One senator sent shock waves through the political community earlier this month when he made a bold claim about the future of Social Security. Many lawmakers have called for Social Security reform, but the recent comments from Sen. Ron Johnson (R-WI) suggest more extreme changes than many of his peers have looked to make.
Earlier in the month, the Wisconsin senator shared his thoughts about the solutions to our nation’s social insurance program by suggesting the funding for Social Security be changed from mandatory to discretionary. In a statement, he said:
What we ought to be doing is we ought to turn everything into discretionary spending so it’s all evaluated so that we can fix problems or fix programs that are broken, that are going to be going bankrupt … As long as things are on automatic pilot, we just continue to pile up debt.
He went on to single out Social Security and Medicare as two programs that he believes should be moved to discretionary funding.
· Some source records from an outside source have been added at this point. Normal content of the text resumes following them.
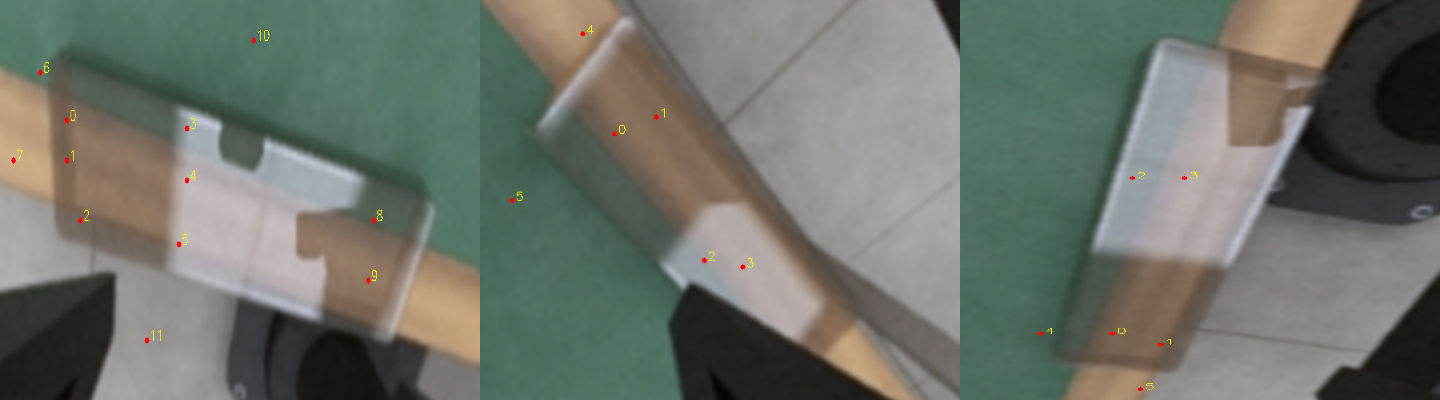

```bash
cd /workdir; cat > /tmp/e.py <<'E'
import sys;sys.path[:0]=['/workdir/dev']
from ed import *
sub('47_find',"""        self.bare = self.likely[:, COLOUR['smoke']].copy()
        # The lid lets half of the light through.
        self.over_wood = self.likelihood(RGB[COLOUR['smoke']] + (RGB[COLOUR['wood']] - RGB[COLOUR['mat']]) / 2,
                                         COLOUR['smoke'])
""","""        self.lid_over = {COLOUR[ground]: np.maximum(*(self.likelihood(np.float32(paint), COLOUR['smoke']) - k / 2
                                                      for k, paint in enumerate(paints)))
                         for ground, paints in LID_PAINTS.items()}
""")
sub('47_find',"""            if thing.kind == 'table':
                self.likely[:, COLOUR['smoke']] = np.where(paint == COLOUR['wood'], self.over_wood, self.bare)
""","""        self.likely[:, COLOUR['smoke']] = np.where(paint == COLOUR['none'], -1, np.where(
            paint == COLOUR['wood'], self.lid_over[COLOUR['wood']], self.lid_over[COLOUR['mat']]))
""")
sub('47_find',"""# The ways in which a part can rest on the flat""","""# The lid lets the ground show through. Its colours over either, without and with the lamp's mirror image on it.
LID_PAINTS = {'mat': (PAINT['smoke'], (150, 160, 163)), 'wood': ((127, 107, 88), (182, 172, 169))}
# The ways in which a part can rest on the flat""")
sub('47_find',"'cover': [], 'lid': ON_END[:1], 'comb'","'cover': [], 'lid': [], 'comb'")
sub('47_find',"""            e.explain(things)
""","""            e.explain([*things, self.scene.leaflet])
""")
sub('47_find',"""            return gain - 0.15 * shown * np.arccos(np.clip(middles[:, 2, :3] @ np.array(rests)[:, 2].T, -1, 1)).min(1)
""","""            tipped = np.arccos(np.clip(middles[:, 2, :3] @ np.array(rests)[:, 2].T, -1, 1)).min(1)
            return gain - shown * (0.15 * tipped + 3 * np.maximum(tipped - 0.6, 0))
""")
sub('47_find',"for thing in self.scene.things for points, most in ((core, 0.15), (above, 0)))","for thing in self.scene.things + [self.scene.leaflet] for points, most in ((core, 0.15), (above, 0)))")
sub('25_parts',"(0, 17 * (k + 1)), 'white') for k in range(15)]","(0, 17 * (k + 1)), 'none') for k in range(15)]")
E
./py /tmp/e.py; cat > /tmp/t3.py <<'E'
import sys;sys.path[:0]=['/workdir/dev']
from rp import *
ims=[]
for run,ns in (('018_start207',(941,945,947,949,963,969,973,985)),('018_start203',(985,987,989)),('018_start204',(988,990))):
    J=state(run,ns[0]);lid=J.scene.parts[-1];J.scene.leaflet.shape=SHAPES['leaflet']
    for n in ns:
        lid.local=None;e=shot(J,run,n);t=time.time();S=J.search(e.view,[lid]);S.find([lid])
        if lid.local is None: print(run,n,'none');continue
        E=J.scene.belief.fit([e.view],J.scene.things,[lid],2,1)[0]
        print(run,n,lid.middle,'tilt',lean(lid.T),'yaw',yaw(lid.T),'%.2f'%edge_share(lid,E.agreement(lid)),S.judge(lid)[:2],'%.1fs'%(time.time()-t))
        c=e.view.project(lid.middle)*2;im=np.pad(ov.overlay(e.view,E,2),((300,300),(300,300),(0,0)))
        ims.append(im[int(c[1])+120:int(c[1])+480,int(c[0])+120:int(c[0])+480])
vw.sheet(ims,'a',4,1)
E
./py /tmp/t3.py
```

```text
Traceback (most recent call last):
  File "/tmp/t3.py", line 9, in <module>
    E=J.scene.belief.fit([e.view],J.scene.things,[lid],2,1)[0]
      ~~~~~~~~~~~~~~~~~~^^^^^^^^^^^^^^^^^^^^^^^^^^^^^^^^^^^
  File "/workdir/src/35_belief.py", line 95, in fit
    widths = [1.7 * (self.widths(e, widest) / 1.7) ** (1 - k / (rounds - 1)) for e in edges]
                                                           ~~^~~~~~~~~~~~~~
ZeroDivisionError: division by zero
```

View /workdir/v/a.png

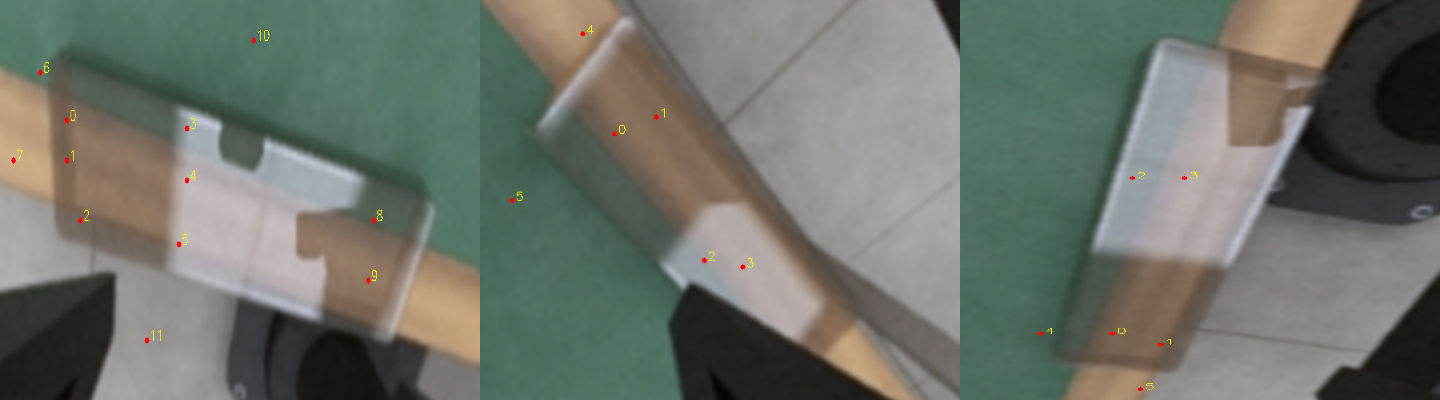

What this proposal would mean for Social Security
This plan would essentially mean that every year, funding for Social Security would be dependent on Congress voting it into the annual budget as opposed to it being part of our mandatory yearly spending. Johnson’s comments have been met with some understandably harsh criticism, but Alexa Henning, a representative for Johnson, explained his statement, saying:
The Senator’s point was that without fiscal discipline and oversight typically found with discretionary spending, Congress has allowed the guaranteed benefits for programs like Social Security and Medicare to be threatened.
This must be addressed by Congress taking its responsibilities seriously to ensure that seniors don’t need to question whether the programs they depend on remain solvent… We need a process to save these programs and no one is doing anything to save them long term. We just continue piling up debt, mortgaging our children’s future, and putting these programs at risk.
The risks of making Social Security discretionary
The problem with these comments is that changing Social Security to a discretionary line item on the budget puts future benefits at higher risk, not the other way around. In recent years, we’ve seen multiple government shut downs, and when this happens, all programs tied to discretionary funding grind to a halt.
However, the proposal is very unlikely this will ever come to fruition. Senate Minority Leader Mitch McConnell (R-Ky.) squashed any ideas of sunsetting Social Security in March after a proposal was put forth by Sen. Rick Scott (R-Ariz.) that contained reductions to Social Security funding.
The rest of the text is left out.